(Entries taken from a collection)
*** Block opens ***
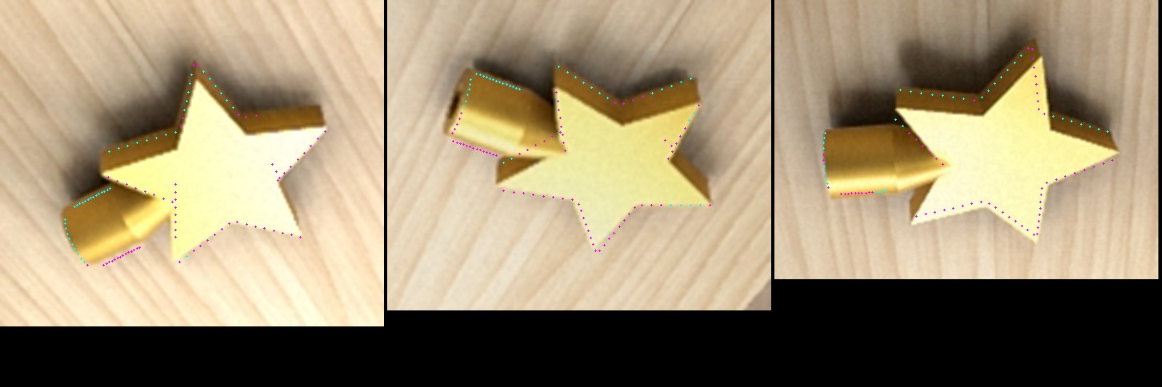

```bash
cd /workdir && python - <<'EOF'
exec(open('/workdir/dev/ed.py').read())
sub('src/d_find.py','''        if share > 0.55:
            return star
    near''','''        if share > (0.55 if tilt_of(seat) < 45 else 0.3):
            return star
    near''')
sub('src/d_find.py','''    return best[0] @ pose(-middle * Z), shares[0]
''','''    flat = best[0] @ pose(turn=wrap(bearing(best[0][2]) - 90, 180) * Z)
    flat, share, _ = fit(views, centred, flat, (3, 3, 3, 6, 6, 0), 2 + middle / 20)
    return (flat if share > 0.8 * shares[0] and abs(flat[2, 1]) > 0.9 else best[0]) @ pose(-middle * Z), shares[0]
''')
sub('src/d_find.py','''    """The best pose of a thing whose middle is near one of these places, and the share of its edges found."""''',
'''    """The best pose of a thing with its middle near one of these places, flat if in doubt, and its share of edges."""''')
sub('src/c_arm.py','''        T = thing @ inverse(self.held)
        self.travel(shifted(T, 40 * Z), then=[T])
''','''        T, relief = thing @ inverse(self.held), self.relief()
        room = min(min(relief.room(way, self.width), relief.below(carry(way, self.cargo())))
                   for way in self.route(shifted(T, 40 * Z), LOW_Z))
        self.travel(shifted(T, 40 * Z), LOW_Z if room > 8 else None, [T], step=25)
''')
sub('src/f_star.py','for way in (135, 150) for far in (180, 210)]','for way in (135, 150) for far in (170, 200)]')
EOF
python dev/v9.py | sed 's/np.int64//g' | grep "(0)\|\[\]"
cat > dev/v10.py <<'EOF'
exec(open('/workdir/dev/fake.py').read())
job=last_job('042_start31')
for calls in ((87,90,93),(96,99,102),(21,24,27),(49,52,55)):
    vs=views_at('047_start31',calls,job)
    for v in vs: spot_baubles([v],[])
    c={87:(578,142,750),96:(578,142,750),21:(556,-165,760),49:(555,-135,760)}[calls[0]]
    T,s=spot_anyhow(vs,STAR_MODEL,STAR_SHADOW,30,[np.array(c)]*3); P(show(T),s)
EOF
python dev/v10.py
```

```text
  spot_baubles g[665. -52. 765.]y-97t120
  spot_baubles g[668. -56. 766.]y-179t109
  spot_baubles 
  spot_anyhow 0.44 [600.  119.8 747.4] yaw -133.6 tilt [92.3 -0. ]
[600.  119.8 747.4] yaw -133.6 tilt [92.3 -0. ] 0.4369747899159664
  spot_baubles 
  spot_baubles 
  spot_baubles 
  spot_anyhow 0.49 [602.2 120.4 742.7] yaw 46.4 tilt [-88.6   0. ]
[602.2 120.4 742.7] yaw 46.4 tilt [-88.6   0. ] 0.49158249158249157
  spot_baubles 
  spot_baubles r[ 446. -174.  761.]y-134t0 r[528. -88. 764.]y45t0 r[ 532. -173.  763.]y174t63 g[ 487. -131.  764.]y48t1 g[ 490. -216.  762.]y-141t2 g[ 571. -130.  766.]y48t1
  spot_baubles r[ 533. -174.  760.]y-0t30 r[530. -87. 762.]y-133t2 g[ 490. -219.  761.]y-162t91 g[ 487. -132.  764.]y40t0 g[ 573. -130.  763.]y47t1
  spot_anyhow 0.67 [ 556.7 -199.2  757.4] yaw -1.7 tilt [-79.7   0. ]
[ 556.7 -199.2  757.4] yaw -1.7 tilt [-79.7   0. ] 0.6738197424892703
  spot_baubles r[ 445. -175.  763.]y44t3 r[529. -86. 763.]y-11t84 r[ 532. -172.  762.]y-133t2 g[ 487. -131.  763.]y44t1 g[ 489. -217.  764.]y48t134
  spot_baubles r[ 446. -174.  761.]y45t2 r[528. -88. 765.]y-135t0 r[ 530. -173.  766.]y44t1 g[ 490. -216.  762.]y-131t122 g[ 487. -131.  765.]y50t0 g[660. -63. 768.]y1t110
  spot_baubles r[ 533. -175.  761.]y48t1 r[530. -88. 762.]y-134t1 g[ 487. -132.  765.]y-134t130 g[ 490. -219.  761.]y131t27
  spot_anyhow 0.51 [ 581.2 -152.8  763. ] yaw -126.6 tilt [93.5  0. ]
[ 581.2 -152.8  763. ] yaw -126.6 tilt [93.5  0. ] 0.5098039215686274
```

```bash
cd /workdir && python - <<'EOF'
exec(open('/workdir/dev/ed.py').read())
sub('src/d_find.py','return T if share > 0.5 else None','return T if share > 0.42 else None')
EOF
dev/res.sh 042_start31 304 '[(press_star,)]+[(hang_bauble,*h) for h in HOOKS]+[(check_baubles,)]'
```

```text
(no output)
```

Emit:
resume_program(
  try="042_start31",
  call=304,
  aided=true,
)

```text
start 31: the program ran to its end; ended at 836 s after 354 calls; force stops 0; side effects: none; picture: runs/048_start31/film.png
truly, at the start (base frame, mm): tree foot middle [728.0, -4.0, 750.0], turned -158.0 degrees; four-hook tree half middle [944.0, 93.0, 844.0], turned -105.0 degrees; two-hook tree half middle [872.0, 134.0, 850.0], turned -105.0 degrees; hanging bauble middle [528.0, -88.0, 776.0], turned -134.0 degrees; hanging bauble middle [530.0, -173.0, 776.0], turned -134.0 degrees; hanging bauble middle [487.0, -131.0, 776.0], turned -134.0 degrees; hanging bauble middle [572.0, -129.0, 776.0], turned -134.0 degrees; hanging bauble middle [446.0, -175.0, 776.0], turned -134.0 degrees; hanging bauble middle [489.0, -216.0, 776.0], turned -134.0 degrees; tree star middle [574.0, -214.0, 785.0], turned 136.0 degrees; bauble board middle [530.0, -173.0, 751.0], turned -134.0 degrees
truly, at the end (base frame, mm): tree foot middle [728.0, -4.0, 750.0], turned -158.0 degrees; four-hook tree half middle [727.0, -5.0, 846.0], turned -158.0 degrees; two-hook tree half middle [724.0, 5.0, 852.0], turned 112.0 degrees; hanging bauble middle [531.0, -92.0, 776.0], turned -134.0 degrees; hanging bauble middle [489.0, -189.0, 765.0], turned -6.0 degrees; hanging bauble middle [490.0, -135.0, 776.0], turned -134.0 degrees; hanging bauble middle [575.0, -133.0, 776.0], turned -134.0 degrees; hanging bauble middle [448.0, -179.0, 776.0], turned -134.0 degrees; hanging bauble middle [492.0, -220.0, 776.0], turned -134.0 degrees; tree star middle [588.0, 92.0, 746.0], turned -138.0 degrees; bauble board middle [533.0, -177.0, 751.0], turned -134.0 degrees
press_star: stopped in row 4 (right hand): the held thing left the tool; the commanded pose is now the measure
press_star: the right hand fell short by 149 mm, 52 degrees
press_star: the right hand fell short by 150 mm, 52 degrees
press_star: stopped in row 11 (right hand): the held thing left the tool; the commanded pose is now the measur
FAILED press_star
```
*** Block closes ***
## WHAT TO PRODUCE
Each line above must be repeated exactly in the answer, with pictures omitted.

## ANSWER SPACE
```bash
cd /workdir && python - <<'EOF'
exec(open('/workdir/dev/ed.py').read())
sub('src/d_find.py','''        if share > 0.55:
            return star
    near''','''        if share > (0.55 if tilt_of(seat) < 45 else 0.3):
            return star
    near''')
sub('src/d_find.py','''    return best[0] @ pose(-middle * Z), shares[0]
''','''    flat = best[0] @ pose(turn=wrap(bearing(best[0][2]) - 90, 180) * Z)
    flat, share, _ = fit(views, centred, flat, (3, 3, 3, 6, 6, 0), 2 + middle / 20)
    return (flat if share > 0.8 * shares[0] and abs(flat[2, 1]) > 0.9 else best[0]) @ pose(-middle * Z), shares[0]
''')
sub('src/d_find.py','''    """The best pose of a thing whose middle is near one of these places, and the share of its edges found."""''',
'''    """The best pose of a thing with its middle near one of these places, flat if in doubt, and its share of edges."""''')
sub('src/c_arm.py','''        T = thing @ inverse(self.held)
        self.travel(shifted(T, 40 * Z), then=[T])
''','''        T, relief = thing @ inverse(self.held), self.relief()
        room = min(min(relief.room(way, self.width), relief.below(carry(way, self.cargo())))
                   for way in self.route(shifted(T, 40 * Z), LOW_Z))
        self.travel(shifted(T, 40 * Z), LOW_Z if room > 8 else None, [T], step=25)
''')
sub('src/f_star.py','for way in (135, 150) for far in (180, 210)]','for way in (135, 150) for far in (170, 200)]')
EOF
python dev/v9.py | sed 's/np.int64//g' | grep "(0)\|\[\]"
cat > dev/v10.py <<'EOF'
exec(open('/workdir/dev/fake.py').read())
job=last_job('042_start31')
for calls in ((87,90,93),(96,99,102),(21,24,27),(49,52,55)):
    vs=views_at('047_start31',calls,job)
    for v in vs: spot_baubles([v],[])
    c={87:(578,142,750),96:(578,142,750),21:(556,-165,760),49:(555,-135,760)}[calls[0]]
    T,s=spot_anyhow(vs,STAR_MODEL,STAR_SHADOW,30,[np.array(c)]*3); P(show(T),s)
EOF
python dev/v10.py
```

```text
  spot_baubles g[665. -52. 765.]y-97t120
  spot_baubles g[668. -56. 766.]y-179t109
  spot_baubles 
  spot_anyhow 0.44 [600.  119.8 747.4] yaw -133.6 tilt [92.3 -0. ]
[600.  119.8 747.4] yaw -133.6 tilt [92.3 -0. ] 0.4369747899159664
  spot_baubles 
  spot_baubles 
  spot_baubles 
  spot_anyhow 0.49 [602.2 120.4 742.7] yaw 46.4 tilt [-88.6   0. ]
[602.2 120.4 742.7] yaw 46.4 tilt [-88.6   0. ] 0.49158249158249157
  spot_baubles 
  spot_baubles r[ 446. -174.  761.]y-134t0 r[528. -88. 764.]y45t0 r[ 532. -173.  763.]y174t63 g[ 487. -131.  764.]y48t1 g[ 490. -216.  762.]y-141t2 g[ 571. -130.  766.]y48t1
  spot_baubles r[ 533. -174.  760.]y-0t30 r[530. -87. 762.]y-133t2 g[ 490. -219.  761.]y-162t91 g[ 487. -132.  764.]y40t0 g[ 573. -130.  763.]y47t1
  spot_anyhow 0.67 [ 556.7 -199.2  757.4] yaw -1.7 tilt [-79.7   0. ]
[ 556.7 -199.2  757.4] yaw -1.7 tilt [-79.7   0. ] 0.6738197424892703
  spot_baubles r[ 445. -175.  763.]y44t3 r[529. -86. 763.]y-11t84 r[ 532. -172.  762.]y-133t2 g[ 487. -131.  763.]y44t1 g[ 489. -217.  764.]y48t134
  spot_baubles r[ 446. -174.  761.]y45t2 r[528. -88. 765.]y-135t0 r[ 530. -173.  766.]y44t1 g[ 490. -216.  762.]y-131t122 g[ 487. -131.  765.]y50t0 g[660. -63. 768.]y1t110
  spot_baubles r[ 533. -175.  761.]y48t1 r[530. -88. 762.]y-134t1 g[ 487. -132.  765.]y-134t130 g[ 490. -219.  761.]y131t27
  spot_anyhow 0.51 [ 581.2 -152.8  763. ] yaw -126.6 tilt [93.5  0. ]
[ 581.2 -152.8  763. ] yaw -126.6 tilt [93.5  0. ] 0.5098039215686274
```

```bash
cd /workdir && python - <<'EOF'
exec(open('/workdir/dev/ed.py').read())
sub('src/d_find.py','return T if share > 0.5 else None','return T if share > 0.42 else None')
EOF
dev/res.sh 042_start31 304 '[(press_star,)]+[(hang_bauble,*h) for h in HOOKS]+[(check_baubles,)]'
```

```text
(no output)
```

Emit:
resume_program(
  try="042_start31",
  call=304,
  aided=true,
)

```text
start 31: the program ran to its end; ended at 836 s after 354 calls; force stops 0; side effects: none; picture: runs/048_start31/film.png
truly, at the start (base frame, mm): tree foot middle [728.0, -4.0, 750.0], turned -158.0 degrees; four-hook tree half middle [944.0, 93.0, 844.0], turned -105.0 degrees; two-hook tree half middle [872.0, 134.0, 850.0], turned -105.0 degrees; hanging bauble middle [528.0, -88.0, 776.0], turned -134.0 degrees; hanging bauble middle [530.0, -173.0, 776.0], turned -134.0 degrees; hanging bauble middle [487.0, -131.0, 776.0], turned -134.0 degrees; hanging bauble middle [572.0, -129.0, 776.0], turned -134.0 degrees; hanging bauble middle [446.0, -175.0, 776.0], turned -134.0 degrees; hanging bauble middle [489.0, -216.0, 776.0], turned -134.0 degrees; tree star middle [574.0, -214.0, 785.0], turned 136.0 degrees; bauble board middle [530.0, -173.0, 751.0], turned -134.0 degrees
truly, at the end (base frame, mm): tree foot middle [728.0, -4.0, 750.0], turned -158.0 degrees; four-hook tree half middle [727.0, -5.0, 846.0], turned -158.0 degrees; two-hook tree half middle [724.0, 5.0, 852.0], turned 112.0 degrees; hanging bauble middle [531.0, -92.0, 776.0], turned -134.0 degrees; hanging bauble middle [489.0, -189.0, 765.0], turned -6.0 degrees; hanging bauble middle [490.0, -135.0, 776.0], turned -134.0 degrees; hanging bauble middle [575.0, -133.0, 776.0], turned -134.0 degrees; hanging bauble middle [448.0, -179.0, 776.0], turned -134.0 degrees; hanging bauble middle [492.0, -220.0, 776.0], turned -134.0 degrees; tree star middle [588.0, 92.0, 746.0], turned -138.0 degrees; bauble board middle [533.0, -177.0, 751.0], turned -134.0 degrees
press_star: stopped in row 4 (right hand): the held thing left the tool; the commanded pose is now the measure
press_star: the right hand fell short by 149 mm, 52 degrees
press_star: the right hand fell short by 150 mm, 52 degrees
press_star: stopped in row 11 (right hand): the held thing left the tool; the commanded pose is now the measur
FAILED press_star
```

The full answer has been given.